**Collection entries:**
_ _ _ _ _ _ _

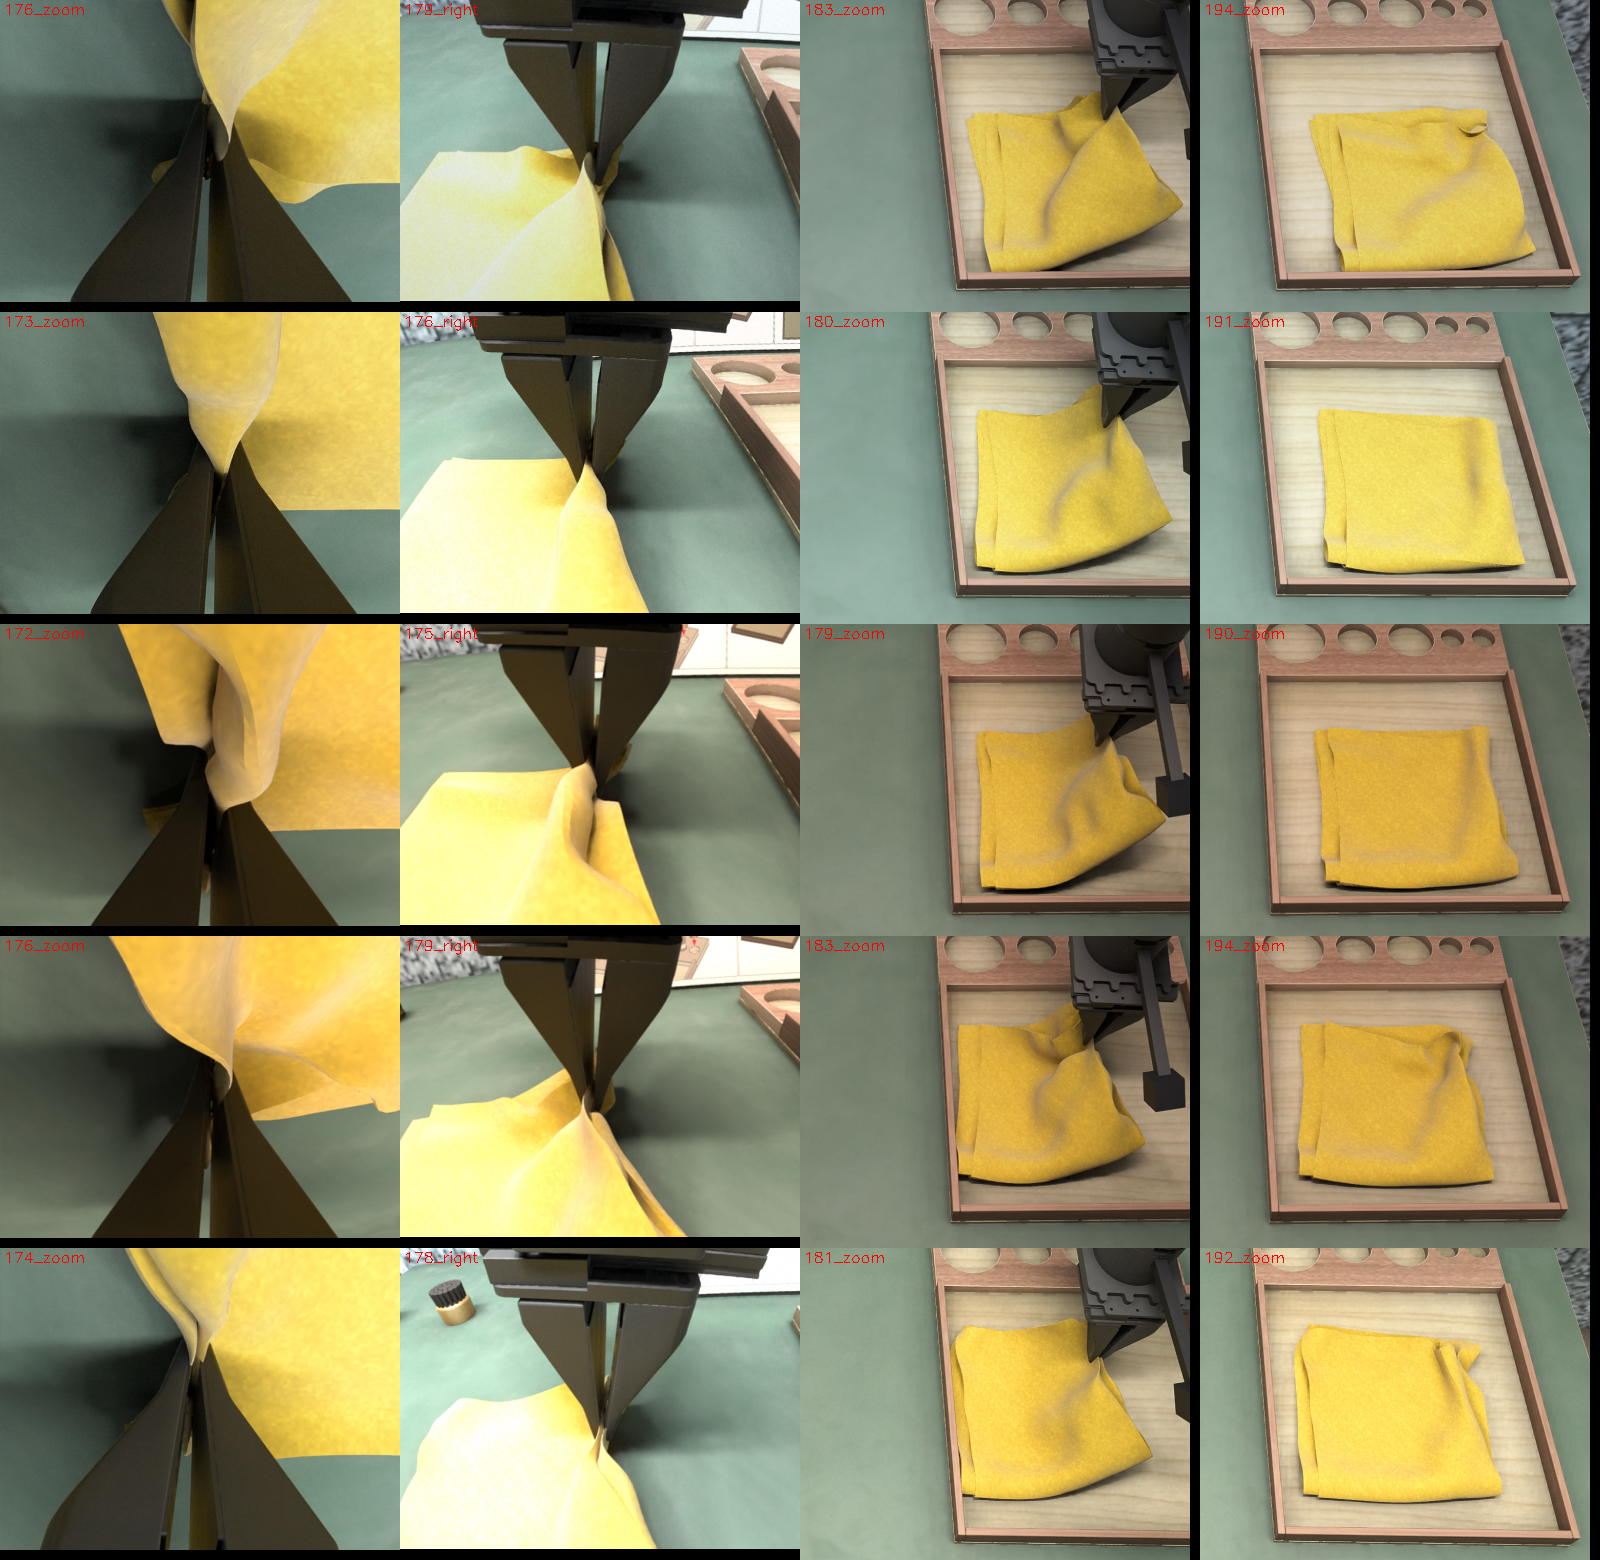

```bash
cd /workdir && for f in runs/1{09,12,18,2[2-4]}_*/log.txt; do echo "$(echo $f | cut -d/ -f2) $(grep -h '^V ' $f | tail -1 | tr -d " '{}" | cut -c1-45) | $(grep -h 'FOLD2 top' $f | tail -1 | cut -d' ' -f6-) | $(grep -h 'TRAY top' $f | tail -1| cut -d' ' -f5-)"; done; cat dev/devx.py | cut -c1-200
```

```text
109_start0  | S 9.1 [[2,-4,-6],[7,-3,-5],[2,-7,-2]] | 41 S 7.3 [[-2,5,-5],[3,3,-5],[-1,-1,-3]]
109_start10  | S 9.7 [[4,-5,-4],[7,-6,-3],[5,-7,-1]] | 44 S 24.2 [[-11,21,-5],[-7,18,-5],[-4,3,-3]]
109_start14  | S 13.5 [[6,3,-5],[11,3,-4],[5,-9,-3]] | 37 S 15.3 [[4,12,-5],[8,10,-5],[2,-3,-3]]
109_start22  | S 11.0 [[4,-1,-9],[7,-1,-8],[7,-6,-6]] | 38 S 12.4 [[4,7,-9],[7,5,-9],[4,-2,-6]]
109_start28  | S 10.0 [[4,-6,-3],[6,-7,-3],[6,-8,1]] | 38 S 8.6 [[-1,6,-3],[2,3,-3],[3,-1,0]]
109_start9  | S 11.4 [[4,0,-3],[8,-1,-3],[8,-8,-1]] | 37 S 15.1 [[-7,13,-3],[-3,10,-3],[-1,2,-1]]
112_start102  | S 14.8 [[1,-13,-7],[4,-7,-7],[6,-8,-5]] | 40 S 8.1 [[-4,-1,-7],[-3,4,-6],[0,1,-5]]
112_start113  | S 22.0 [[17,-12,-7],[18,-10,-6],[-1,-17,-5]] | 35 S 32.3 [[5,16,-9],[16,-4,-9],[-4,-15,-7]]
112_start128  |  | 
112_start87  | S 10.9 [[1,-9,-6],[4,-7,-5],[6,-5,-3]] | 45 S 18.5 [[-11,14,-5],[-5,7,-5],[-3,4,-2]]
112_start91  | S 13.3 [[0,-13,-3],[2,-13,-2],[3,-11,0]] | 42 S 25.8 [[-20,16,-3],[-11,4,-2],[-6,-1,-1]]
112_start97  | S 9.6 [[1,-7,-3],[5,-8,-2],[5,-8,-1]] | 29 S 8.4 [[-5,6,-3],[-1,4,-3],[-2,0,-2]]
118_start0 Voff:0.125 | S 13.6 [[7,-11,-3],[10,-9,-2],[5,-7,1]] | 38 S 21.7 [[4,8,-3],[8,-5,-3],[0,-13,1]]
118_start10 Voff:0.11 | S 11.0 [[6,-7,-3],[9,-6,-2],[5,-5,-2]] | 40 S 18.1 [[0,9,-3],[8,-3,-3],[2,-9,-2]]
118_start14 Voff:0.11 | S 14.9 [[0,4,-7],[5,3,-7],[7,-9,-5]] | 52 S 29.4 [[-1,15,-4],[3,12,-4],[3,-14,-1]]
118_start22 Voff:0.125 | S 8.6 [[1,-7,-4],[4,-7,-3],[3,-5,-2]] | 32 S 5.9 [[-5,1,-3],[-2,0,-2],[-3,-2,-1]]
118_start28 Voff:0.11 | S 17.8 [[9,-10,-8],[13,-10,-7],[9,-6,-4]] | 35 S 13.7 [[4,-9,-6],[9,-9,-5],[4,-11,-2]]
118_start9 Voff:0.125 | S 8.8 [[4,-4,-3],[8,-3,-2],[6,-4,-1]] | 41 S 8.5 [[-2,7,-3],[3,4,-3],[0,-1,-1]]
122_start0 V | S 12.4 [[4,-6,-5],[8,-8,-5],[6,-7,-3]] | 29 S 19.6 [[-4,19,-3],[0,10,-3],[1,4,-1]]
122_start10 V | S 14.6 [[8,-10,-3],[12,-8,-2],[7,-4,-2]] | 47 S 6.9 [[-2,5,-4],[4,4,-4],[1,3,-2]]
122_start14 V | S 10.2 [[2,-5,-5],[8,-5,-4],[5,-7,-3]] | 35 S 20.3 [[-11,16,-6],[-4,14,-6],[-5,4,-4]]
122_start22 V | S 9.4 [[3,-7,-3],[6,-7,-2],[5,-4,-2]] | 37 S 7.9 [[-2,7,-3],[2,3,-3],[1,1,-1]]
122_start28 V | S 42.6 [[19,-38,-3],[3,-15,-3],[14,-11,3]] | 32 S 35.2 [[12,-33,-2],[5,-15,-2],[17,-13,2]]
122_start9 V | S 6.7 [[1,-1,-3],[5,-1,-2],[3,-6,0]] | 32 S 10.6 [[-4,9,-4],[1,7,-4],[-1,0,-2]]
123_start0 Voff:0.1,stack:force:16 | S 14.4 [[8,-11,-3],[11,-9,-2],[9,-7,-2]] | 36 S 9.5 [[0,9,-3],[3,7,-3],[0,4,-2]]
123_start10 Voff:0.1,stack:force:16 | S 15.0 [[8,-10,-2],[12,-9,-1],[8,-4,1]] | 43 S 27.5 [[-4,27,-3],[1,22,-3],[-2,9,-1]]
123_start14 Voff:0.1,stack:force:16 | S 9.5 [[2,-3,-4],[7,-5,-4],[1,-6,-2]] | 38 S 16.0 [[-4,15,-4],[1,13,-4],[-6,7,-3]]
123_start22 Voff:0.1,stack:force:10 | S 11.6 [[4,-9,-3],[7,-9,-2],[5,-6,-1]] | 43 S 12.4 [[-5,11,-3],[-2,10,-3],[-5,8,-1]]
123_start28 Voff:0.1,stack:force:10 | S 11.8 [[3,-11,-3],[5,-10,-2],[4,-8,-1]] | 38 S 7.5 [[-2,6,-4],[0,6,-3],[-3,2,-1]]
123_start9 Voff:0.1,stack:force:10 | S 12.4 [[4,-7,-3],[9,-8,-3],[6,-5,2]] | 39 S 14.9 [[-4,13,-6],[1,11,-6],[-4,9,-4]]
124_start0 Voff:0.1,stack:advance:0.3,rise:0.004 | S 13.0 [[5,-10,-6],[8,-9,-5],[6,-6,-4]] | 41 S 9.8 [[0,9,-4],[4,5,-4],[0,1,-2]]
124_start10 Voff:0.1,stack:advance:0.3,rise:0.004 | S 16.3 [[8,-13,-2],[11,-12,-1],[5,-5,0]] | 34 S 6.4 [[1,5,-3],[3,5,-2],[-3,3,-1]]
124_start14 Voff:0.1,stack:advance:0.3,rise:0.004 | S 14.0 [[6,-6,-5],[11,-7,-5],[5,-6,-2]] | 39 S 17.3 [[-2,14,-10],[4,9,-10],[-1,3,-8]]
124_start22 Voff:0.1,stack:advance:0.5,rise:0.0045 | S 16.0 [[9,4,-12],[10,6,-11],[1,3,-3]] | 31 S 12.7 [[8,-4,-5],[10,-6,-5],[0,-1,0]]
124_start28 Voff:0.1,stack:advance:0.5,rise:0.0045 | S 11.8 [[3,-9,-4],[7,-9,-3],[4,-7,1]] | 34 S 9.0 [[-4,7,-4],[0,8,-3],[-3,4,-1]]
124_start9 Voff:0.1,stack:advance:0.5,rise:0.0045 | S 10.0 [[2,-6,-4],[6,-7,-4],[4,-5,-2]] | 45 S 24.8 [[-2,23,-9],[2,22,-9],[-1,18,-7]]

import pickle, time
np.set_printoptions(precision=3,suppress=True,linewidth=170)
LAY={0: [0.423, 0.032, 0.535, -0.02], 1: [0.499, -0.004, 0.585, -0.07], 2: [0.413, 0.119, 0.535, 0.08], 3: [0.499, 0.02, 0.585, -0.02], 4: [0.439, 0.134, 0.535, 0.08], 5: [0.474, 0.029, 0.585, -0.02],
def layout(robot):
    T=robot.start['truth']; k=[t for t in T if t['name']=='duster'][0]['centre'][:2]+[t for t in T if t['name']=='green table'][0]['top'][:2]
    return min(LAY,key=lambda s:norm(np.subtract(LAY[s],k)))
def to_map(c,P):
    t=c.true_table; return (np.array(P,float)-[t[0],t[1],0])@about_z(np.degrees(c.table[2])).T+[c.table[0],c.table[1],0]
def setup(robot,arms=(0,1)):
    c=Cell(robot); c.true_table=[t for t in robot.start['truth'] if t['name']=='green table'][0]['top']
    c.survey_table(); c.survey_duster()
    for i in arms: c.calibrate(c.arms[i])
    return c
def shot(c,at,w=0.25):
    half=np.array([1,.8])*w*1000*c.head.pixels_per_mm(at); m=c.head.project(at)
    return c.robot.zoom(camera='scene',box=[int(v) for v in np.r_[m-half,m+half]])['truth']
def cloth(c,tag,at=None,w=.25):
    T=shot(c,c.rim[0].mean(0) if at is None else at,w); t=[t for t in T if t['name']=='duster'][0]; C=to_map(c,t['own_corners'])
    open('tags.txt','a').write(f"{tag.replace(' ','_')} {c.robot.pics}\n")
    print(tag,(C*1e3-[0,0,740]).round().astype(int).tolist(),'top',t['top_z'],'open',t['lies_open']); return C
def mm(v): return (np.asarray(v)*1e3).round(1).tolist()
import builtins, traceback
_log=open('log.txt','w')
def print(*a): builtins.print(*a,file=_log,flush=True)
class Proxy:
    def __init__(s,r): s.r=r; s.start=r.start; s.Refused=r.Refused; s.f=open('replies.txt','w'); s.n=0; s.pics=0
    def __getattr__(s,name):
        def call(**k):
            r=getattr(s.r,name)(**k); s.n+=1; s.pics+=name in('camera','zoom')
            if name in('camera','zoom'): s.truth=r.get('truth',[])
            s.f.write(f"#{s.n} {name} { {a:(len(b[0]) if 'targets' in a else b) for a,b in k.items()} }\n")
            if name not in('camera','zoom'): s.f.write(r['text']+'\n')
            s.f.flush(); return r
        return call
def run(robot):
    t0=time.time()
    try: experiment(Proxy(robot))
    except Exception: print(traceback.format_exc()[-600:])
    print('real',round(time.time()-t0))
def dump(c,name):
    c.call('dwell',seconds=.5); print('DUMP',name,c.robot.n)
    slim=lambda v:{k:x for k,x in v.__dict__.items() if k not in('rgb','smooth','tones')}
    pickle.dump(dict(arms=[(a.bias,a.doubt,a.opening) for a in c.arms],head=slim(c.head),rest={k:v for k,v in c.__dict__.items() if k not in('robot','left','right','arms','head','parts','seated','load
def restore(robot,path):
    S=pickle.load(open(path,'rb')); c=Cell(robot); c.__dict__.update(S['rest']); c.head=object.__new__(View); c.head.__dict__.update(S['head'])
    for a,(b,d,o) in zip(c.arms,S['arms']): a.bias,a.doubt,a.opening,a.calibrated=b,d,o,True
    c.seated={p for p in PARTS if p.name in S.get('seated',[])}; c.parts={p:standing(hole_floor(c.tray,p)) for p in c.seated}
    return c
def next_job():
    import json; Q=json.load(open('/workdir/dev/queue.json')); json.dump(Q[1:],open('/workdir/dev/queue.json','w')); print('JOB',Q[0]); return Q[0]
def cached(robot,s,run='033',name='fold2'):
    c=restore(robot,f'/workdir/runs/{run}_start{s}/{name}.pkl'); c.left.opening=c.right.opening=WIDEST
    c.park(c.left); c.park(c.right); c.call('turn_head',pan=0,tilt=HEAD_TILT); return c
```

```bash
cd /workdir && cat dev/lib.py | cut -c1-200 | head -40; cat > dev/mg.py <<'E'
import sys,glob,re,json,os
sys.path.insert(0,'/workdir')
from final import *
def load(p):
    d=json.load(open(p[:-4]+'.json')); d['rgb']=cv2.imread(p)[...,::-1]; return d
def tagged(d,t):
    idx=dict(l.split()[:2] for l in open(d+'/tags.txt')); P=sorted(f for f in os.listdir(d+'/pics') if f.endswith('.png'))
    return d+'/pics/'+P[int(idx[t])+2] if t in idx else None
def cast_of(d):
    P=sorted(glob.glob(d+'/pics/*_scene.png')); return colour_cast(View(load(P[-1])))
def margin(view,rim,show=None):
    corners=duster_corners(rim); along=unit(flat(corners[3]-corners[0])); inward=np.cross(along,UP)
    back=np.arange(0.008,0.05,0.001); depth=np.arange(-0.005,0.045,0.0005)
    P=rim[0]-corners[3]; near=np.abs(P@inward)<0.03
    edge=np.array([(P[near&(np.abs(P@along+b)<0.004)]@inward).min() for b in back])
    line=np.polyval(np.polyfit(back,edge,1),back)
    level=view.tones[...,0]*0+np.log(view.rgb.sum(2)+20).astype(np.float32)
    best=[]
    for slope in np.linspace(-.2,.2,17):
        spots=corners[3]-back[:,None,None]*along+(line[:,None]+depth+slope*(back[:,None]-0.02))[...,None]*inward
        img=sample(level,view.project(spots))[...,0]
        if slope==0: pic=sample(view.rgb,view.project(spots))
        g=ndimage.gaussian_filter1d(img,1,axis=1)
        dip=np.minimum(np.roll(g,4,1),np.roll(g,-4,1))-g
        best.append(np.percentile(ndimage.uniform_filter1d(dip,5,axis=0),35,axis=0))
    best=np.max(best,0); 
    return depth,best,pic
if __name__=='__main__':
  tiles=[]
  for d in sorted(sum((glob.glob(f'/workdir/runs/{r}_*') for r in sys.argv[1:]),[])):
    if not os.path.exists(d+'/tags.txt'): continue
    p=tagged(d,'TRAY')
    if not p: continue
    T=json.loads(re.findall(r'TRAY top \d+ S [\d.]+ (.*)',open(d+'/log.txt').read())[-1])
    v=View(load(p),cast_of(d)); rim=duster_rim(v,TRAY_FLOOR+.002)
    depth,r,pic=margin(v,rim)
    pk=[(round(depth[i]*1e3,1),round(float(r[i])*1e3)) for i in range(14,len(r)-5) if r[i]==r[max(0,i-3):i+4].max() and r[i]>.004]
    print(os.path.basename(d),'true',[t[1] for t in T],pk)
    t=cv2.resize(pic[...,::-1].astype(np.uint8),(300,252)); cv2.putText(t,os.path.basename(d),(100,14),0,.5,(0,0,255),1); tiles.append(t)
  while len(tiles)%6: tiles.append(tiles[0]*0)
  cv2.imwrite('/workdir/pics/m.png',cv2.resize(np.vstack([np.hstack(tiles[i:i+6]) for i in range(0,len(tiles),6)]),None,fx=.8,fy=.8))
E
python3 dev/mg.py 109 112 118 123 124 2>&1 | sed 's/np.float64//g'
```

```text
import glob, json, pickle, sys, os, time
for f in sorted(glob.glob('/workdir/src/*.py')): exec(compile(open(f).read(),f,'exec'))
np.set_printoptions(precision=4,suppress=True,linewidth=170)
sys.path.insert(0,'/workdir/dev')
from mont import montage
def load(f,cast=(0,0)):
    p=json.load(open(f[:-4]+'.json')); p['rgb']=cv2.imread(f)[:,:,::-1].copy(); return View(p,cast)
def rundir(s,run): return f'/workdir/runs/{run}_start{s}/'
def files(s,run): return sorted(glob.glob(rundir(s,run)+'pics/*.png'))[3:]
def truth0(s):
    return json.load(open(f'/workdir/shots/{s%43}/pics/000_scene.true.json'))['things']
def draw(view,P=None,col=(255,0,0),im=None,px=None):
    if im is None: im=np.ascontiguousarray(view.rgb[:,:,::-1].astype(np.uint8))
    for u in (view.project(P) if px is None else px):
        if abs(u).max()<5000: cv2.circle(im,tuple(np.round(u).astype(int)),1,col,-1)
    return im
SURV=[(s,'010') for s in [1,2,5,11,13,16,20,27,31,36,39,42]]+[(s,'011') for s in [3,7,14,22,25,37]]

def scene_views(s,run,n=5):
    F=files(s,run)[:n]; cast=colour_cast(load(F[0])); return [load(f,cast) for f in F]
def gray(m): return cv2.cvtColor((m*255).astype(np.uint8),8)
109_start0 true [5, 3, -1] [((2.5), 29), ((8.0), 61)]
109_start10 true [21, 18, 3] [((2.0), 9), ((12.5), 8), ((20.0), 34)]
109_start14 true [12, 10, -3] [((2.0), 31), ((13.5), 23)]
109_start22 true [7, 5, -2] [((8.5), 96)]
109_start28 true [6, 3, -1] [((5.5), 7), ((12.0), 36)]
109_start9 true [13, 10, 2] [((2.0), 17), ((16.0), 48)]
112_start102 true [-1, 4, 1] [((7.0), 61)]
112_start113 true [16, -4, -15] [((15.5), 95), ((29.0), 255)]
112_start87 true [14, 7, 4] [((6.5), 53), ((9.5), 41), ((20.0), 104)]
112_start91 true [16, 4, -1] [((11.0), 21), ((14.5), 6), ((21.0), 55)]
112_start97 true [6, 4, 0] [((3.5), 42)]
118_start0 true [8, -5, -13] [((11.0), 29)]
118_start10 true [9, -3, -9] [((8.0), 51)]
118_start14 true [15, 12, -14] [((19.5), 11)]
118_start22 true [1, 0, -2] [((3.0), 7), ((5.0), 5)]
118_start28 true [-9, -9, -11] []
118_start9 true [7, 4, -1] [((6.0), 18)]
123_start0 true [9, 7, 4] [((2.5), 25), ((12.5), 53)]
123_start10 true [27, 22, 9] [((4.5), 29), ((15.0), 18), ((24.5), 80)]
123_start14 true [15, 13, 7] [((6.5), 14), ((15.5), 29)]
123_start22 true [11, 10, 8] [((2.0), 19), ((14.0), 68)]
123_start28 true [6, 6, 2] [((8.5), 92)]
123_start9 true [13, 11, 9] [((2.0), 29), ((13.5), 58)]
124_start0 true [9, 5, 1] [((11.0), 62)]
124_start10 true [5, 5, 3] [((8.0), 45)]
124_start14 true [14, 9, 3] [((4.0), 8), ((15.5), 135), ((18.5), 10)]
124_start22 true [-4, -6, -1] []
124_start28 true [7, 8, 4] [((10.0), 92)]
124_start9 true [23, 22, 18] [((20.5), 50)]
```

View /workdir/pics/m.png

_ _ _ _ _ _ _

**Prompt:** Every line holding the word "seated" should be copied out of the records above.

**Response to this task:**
    pickle.dump(dict(arms=[(a.bias,a.doubt,a.opening) for a in c.arms],head=slim(c.head),rest={k:v for k,v in c.__dict__.items() if k not in('robot','left','right','arms','head','parts','seated','load
    c.seated={p for p in PARTS if p.name in S.get('seated',[])}; c.parts={p:standing(hole_floor(c.tray,p)) for p in c.seated}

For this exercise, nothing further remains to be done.